Private museums such as The Broad—which the billionaire collectors Eli and Edythe Broad built in downtown Los Angeles to the tune of $140 million—are radically changing the role of institutions in the art world.
And while making private museums publicly accessible is nothing new—especially in the United States—the shift towards the privatization of culture across the globe certainly is something worth investigating.
On the surface, the trend appears to reflect worthwhile philanthropic endeavors on the part of the benefactors. But evidence suggests that tax benefits also play a major role in the decision. According to the New York Times , the United States legal system allows collectors to deduct the full market value of the art, cash, and stocks they donate—often to foundations they control.

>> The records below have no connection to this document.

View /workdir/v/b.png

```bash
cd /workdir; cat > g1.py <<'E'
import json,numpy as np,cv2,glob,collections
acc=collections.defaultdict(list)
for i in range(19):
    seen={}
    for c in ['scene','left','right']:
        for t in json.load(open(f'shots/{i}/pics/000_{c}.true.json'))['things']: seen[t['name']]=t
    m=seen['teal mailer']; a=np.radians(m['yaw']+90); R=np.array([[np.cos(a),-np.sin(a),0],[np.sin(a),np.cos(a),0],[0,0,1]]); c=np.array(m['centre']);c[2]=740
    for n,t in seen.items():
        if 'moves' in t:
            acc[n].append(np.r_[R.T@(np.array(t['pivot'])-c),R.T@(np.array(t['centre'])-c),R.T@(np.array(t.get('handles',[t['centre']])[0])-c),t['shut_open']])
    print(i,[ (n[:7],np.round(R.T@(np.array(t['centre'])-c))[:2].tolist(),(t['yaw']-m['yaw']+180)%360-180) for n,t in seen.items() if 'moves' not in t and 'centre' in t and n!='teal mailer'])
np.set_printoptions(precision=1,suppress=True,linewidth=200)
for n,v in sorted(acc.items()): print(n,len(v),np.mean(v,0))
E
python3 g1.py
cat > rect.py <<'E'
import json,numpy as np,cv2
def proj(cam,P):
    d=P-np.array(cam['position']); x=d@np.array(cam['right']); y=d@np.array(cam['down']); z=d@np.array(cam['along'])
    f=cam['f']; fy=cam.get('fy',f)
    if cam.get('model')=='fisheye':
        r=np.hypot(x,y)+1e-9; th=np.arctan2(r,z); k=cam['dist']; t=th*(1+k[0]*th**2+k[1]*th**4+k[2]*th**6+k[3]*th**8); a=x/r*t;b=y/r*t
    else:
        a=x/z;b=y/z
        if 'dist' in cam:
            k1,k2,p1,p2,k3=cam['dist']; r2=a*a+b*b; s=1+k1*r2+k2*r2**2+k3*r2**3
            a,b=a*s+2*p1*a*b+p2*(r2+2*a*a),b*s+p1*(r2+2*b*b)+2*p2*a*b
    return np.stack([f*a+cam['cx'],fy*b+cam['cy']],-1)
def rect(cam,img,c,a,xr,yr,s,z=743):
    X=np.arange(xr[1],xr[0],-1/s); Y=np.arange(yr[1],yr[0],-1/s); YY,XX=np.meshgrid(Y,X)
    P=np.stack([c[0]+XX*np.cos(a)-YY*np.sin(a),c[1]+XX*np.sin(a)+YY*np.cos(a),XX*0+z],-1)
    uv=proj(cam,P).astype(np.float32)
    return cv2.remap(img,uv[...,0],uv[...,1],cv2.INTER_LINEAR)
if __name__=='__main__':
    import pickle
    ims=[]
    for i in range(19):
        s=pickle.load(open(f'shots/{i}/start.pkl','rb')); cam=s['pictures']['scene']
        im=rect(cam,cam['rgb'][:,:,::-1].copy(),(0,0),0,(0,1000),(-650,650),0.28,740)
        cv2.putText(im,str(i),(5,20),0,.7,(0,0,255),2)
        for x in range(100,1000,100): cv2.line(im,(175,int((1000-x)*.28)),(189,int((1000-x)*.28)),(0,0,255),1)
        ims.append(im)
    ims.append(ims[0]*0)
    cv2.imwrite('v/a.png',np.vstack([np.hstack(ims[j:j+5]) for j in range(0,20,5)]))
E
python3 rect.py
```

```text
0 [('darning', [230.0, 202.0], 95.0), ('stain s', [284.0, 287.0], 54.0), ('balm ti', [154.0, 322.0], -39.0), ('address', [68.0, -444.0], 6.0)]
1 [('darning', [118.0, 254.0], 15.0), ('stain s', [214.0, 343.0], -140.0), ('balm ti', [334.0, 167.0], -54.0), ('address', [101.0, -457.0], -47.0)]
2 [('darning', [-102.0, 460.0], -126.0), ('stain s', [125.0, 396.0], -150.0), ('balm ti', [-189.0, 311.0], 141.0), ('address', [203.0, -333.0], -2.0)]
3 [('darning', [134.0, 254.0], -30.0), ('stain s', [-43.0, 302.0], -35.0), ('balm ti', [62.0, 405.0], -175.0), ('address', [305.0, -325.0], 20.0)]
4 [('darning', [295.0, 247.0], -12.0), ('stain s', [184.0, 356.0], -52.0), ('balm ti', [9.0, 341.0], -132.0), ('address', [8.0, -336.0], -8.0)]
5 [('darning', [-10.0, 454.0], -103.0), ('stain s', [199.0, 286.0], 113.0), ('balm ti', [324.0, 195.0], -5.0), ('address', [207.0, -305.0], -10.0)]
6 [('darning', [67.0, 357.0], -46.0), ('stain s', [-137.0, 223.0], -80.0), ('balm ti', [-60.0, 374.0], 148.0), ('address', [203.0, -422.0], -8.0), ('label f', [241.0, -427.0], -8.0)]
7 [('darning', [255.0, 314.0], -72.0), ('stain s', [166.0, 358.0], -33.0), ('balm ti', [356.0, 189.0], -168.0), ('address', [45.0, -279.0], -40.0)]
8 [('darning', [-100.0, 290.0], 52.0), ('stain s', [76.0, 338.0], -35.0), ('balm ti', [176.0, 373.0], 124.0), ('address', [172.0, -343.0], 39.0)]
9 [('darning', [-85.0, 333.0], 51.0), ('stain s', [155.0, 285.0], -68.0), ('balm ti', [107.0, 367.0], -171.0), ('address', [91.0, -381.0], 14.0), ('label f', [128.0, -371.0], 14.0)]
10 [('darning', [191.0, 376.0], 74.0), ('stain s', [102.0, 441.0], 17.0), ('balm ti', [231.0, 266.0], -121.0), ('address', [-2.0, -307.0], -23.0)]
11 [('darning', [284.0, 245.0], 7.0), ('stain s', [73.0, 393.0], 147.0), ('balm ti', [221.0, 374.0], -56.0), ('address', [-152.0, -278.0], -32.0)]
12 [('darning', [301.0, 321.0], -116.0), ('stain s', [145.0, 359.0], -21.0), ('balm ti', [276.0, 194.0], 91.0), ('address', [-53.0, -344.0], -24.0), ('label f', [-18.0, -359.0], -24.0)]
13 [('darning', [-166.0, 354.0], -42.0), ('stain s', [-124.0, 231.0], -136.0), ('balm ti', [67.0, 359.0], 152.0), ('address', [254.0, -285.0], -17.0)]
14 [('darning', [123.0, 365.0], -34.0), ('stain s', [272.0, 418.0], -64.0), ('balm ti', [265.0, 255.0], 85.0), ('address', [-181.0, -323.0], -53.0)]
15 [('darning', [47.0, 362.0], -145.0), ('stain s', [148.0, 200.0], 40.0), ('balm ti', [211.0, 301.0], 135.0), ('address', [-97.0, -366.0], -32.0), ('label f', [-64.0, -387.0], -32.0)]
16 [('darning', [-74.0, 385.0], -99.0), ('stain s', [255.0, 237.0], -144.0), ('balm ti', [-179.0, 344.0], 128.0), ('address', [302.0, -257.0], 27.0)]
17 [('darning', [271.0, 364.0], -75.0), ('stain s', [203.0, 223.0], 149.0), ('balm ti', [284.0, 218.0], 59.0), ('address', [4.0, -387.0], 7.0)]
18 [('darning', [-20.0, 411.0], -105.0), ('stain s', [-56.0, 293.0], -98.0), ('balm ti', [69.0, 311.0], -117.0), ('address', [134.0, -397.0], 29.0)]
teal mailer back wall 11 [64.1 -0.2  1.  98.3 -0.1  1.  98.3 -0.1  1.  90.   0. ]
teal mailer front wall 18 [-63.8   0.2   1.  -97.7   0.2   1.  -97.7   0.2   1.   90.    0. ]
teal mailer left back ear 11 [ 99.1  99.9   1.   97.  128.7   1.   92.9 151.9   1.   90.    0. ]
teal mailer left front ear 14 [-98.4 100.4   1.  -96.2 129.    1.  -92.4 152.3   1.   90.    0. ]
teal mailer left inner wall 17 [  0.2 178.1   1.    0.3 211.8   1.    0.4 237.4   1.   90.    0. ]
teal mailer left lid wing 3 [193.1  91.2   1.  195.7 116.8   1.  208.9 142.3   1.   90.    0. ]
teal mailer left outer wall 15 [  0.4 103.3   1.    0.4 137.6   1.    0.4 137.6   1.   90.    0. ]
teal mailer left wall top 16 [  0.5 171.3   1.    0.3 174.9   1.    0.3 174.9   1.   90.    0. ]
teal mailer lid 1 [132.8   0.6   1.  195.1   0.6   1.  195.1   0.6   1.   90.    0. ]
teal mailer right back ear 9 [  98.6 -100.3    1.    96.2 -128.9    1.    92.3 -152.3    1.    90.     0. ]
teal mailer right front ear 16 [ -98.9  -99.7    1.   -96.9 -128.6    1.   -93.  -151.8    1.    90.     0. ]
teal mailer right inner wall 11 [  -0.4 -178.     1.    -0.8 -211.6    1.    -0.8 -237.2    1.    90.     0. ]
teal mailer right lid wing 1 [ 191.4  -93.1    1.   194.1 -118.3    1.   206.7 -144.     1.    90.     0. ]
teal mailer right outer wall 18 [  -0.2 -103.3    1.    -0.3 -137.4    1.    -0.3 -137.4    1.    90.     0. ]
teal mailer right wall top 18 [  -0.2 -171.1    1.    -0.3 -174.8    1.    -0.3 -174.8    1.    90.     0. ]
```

The New York billionaire and collector
J. Tomlinson Hill admits , “ I can shelter capital gains. It would be the same as if I give the art to a museum.” For collectors like Hill, the advantage is clear. He can continue to enjoy his collection, while also enjoying tax exemptions. It makes financial sense
Janine and J. Tomilson Hill III. Courtesy Janine and J. Tomilson Hill III
In response, Senate Finance Committee Chairman Orrin Hatch investigated 11 “private, non-profit” museums owned by wealthy collectors as part of a wider effort to reevaluate the tax-exempt status of a variety of institutions, also including private universities. “Despite the good work that is being done by many private museums, I remain concerned that this area of our tax code is ripe for exploitation,” he concluded in his June report.
“While more information is needed to ensure compliance with the tax code, one thing is clear,” Hatch told the New York Times in November 2015. “Under the law, these organizations have a duty to promote the public interest, to those of well-off benefactor, plain and simple.”